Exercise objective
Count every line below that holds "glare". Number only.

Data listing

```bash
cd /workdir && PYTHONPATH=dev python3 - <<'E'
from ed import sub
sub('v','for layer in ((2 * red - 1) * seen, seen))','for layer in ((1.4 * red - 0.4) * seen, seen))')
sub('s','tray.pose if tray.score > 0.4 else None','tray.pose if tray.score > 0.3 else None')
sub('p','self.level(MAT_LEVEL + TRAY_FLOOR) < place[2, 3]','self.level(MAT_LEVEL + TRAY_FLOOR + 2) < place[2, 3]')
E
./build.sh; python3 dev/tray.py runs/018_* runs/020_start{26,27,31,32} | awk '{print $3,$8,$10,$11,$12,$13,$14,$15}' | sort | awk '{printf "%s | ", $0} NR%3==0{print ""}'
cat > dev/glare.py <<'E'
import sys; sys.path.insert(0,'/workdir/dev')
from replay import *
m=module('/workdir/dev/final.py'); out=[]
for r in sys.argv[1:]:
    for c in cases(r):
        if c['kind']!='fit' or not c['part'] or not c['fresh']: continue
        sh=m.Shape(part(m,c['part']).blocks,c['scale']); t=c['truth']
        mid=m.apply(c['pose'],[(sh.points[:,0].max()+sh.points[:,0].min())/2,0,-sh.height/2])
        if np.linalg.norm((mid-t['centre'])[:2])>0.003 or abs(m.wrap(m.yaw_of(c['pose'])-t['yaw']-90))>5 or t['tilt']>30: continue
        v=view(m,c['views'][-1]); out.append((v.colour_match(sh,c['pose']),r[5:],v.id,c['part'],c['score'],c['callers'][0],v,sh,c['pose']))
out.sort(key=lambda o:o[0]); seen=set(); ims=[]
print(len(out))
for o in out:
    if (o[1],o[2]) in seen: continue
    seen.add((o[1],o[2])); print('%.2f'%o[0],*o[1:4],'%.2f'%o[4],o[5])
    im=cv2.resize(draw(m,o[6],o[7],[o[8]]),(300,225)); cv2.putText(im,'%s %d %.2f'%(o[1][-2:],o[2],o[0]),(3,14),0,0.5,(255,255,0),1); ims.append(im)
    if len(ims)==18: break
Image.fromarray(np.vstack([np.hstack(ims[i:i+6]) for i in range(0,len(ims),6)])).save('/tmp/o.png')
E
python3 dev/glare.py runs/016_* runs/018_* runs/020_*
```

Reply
2